Brigitte C. Madrian is the Dean and Marriott Distinguished Professor in the Brigham Young University Marriott School of Business. Before coming to BYU, she was on the faculty at the Harvard Kennedy School, the University of Pennsylvania Wharton School, the University of Chicago Graduate School of Business and the Harvard University Economics Department. She is a research associate at the National Bureau of Economic Research and served for many years as co-director of the NBER Household Finance working group. Dr. Madrian’s research focuses on behavioral economics and household finance. Dr. Madrian received her Ph.D. in economics from the Massachusetts Institute of Technology and studied economics as an undergraduate at BYU.

Maria Tereza Fleury is a full professor of International Management at both Fundação Getulio Vargas (FGV) and the University of São Paulo (USP) and a Past President of the Academy of International Business. She was dean of the School of Business Administration (2008-2015) and the Director of FGV, a Brazilian think-tank. Previously at the University of Sao Paulo, she was the Director of the School of Economy, Administration, and Accountancy – USP. She was a Research Fellow at the Institute of Manufacturing at Cambridge University, UK at the Institute of Development Studies, University of Sussex, UK, Institute for Development Economics, Japan, and Visiting Professor at ESSEC – France.

William Newburry is a Professor and the Ryder Eminent Scholar of Global Business at Florida International University (FIU) and an Academy of International Business (AIB) Fellow.
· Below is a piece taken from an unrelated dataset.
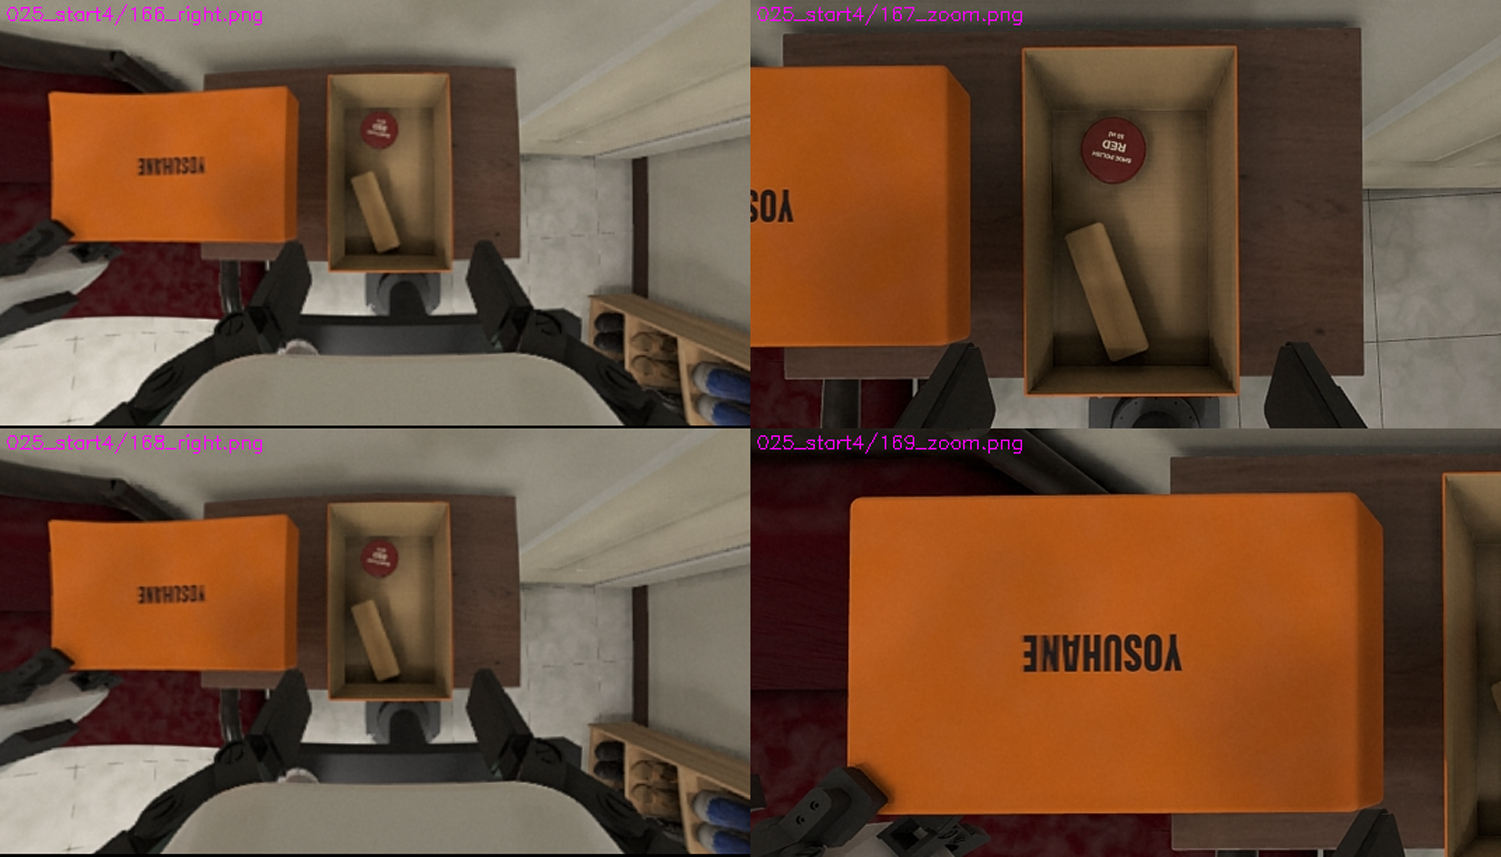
Bill was founding Chair of the FIU Department of International Business (2018-2023) after chairing the Department of Management & International Business (2015-2018). He is Editor of AIB Insights and President of the Consortium of Undergraduate International Business Education. Bill is also a Past Chair of the Academy of Management International Management Division, the AIB Latin America Chapter and the Strategic Management Society Global Strategy Interest Group.